"My philosophy, in essence, is the concept of man as a heroic being, with his own happiness as the moral purpose of his life, with productive achievement as his noblest activity, and reason as his only absolute." Ayn Rand.
The philosophy of Ayn Rand, the American novelist, playwright and screenwriter, is no ordinary inspiration for a videogame, and ordinary is not an adjective anyone would choose to describe BioShock. Its sense of style, the freedom it affords the player and a compelling storyline have already ensured it classic status.
Built in 1946 by business magnate and idealist, Andrew Ryan, Rapture was meant to be a paradise of freedom and wealth, a refuge from what Ryan perceived as increasingly oppressive political, economical, and religious authority. It was populated by the world's worthiest citizens and powered by submarine volcanoes, and for several years, the vision was a reality. However, the discovery of ADAM and EVE - stem cells harvested from previously undiscovered sea slugs that accelerated genetic research and created the plasmid industry, offering superhuman powers to ordinary people - upset the social balance and corrupted Ryan's ideals.

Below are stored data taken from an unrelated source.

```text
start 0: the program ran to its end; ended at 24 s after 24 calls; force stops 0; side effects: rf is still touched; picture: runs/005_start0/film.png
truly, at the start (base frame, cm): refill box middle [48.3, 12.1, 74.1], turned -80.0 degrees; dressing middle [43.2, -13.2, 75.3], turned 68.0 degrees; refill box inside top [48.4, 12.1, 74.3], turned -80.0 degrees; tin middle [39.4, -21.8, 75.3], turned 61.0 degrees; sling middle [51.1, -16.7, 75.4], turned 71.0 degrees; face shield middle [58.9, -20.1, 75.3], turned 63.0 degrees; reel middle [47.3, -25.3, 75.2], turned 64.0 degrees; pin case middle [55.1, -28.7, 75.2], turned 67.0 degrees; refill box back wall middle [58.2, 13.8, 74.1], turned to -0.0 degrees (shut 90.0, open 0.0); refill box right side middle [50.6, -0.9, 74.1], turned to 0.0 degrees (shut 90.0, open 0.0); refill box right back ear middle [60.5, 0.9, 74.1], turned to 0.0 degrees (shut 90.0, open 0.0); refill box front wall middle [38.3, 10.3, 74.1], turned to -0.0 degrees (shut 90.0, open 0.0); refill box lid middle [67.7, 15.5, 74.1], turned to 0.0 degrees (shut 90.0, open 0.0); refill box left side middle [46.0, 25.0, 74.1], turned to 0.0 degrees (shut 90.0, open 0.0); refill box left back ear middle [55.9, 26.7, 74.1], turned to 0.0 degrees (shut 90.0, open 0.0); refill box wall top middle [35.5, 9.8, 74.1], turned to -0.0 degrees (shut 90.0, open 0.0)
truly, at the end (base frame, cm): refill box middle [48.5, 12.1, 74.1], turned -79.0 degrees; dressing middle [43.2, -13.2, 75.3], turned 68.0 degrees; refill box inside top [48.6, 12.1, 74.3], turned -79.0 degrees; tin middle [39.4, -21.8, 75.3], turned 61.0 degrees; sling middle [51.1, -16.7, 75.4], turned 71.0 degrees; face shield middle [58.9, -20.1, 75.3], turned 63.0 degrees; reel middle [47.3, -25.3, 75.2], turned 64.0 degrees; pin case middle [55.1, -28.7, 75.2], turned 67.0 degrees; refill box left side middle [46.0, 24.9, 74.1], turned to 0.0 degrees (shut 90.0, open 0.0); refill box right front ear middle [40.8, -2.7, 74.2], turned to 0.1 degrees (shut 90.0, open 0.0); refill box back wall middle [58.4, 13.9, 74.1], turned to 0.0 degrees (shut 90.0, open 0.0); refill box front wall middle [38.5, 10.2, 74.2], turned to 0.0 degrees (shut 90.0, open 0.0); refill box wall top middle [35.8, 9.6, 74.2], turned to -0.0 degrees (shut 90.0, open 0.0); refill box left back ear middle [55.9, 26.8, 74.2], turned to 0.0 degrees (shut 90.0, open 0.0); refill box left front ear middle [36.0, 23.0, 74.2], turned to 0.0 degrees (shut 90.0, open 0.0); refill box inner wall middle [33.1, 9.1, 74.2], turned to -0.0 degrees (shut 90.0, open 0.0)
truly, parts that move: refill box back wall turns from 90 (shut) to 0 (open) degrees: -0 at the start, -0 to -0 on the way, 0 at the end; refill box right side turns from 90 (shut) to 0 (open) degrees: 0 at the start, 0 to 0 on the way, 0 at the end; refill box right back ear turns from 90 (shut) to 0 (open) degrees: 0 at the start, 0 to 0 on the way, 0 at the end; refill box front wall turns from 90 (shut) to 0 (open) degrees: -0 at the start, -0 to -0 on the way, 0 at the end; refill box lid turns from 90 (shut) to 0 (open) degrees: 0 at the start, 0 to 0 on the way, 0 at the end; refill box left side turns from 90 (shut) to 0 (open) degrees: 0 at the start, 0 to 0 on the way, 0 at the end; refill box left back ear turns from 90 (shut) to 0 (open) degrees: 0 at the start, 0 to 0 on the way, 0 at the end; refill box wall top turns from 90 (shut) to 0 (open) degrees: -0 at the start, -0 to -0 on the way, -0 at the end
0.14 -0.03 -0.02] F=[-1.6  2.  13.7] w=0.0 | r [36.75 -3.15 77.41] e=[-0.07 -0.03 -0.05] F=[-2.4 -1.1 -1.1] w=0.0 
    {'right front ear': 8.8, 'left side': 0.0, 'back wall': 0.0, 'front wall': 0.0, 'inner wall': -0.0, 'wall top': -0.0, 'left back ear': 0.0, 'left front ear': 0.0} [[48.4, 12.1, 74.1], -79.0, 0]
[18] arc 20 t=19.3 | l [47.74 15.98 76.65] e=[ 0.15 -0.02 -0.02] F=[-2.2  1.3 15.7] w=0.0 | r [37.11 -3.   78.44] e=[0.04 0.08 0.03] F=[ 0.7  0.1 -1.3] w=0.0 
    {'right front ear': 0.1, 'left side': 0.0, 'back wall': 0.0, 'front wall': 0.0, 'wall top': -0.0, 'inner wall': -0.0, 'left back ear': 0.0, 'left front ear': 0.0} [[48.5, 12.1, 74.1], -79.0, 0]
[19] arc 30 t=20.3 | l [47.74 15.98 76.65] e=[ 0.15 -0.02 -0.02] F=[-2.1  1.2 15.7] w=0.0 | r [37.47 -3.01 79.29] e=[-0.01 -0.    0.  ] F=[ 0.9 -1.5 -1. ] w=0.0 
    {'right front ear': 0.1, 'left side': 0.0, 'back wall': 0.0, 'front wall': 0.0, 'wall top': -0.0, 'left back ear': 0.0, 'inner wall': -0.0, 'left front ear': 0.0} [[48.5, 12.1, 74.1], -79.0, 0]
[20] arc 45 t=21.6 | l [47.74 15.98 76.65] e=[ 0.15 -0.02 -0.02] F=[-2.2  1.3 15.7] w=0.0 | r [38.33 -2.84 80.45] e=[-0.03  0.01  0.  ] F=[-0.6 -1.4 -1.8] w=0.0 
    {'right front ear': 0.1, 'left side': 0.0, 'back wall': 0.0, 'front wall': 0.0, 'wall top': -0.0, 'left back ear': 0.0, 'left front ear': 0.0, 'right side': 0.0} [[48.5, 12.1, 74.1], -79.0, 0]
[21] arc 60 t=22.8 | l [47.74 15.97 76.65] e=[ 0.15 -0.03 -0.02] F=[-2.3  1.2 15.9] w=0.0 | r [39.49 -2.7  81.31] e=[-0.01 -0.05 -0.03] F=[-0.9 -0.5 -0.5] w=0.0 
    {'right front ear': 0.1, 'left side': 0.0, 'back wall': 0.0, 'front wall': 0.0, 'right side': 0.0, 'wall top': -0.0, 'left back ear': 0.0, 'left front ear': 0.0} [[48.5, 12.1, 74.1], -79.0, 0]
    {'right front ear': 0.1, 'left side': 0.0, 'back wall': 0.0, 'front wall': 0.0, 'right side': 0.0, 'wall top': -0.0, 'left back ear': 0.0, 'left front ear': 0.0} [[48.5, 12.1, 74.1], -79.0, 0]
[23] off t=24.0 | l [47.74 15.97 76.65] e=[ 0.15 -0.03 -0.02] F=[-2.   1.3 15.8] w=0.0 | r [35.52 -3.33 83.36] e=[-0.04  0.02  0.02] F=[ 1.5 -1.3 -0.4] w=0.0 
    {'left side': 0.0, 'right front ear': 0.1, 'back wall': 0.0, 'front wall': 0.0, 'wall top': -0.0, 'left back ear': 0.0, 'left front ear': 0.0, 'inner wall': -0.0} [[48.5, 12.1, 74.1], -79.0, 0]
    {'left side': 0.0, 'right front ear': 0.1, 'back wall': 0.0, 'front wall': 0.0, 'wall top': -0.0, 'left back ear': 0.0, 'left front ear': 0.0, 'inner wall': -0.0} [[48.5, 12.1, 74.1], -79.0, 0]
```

In 1960, your plane crashes in the middle of the Atlantic. The only survivor, you swim to a nearby lighthouse where you find the bathysphere that takes you down into Rapture. Ordered society has collapsed. Alone, you must use whatever you find to fight the genetically controlled Splicers and the automated systems patrolling the failed Utopia.
The most immediately striking aspect of BioShock is its cinematic style, which guides the player through a rich, mature story without ever detracting from the freedom to explore. The look, feel and sounds of 1950s luxury, now neglected and tainted with blood, are lavishly applied throughout, resulting in a stylish game that will have you admiring the view and peering from behind cushions in fear at the same time.
Thanks to the tangible atmosphere - Rapture is one of the most memorable game environments ever created - and its terrifying residents, BioShock is a very scary game. Many games rely on silence to generate a creepy atmosphere, but here, noise follows you everywhere. Splicers are ordinary citizens turned insane by genetic alteration. Hearing them mumbling to each other as you turn a corner is enough to make you consider turning back, not only because they look and sound grotesque, but because they are extremely tough thanks to astonishing Artificial Intelligence.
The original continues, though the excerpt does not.